Jesús, viendo a su madre y al lado al discípulo predilecto, dice a su madre: Mujer, ahí tienes a tu hijo.
Contemplando al Crucificado, evocamos el pesebre de Belén. Si en el pesebre de Belén es Dios quien nace para nosotros, en la cruz somos nosotros quienes nacemos para Dios. En ambos momentos, la madre está presente. En Belén, como madre del Hijo de Dios; en el Calvario, como madre de la humanidad entera representada por Juan.
En la cruz, Jesús se preocupa por la Iglesia y por la humanidad entera, y María está llamada a compartir esa misma preocupación. Los Hechos de los Apóstoles, al describir la gran efusión del Espíritu Santo en Pentecostés, nos muestran que María comenzó su misión en la primera comunidad de la Iglesia. Una tarea que no se acaba nunca (Papa Francisco).
María, la madre de Jesús y de la humanidad. María, la creyente. María, la que no entiende, pero acepta. María, la que nutre su fe manteniéndose conectada a la Palabra de Dios, porque sabe que toda la Escritura tiene como punto de referencia a su Hijo.
Después dice al discípulo: Ahí tienes a tu madre.

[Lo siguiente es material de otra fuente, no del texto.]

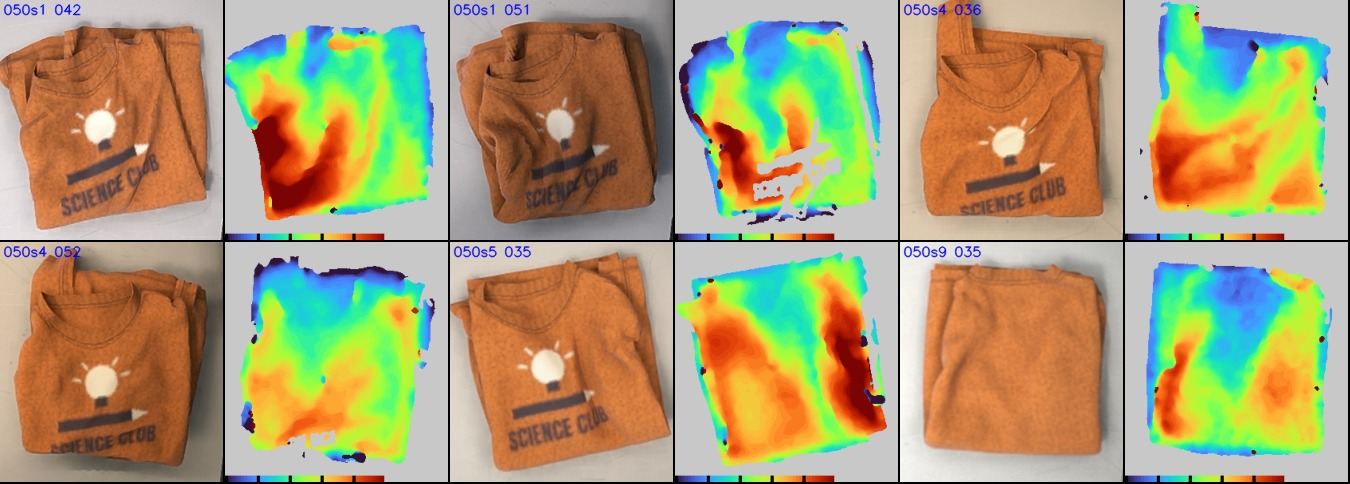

Contemplando a la madre al pie de la cruz le pedimos que nos comunique lo más íntimo de su corazón. Sentiremos que nos susurra: Si quieres ser un buen hijo mío, debes conocer y querer a mi Hijo Jesús. Para eso, debes aficionarte a la Escritura, especialmente a los Evangelios. No hay mejor manera de poner a mi Hijo en el centro de tu vida; y con mi Hijo, a mí misma. Así tendrás un corazón grande y tierno, abierto a todos, como el corazón de una madre.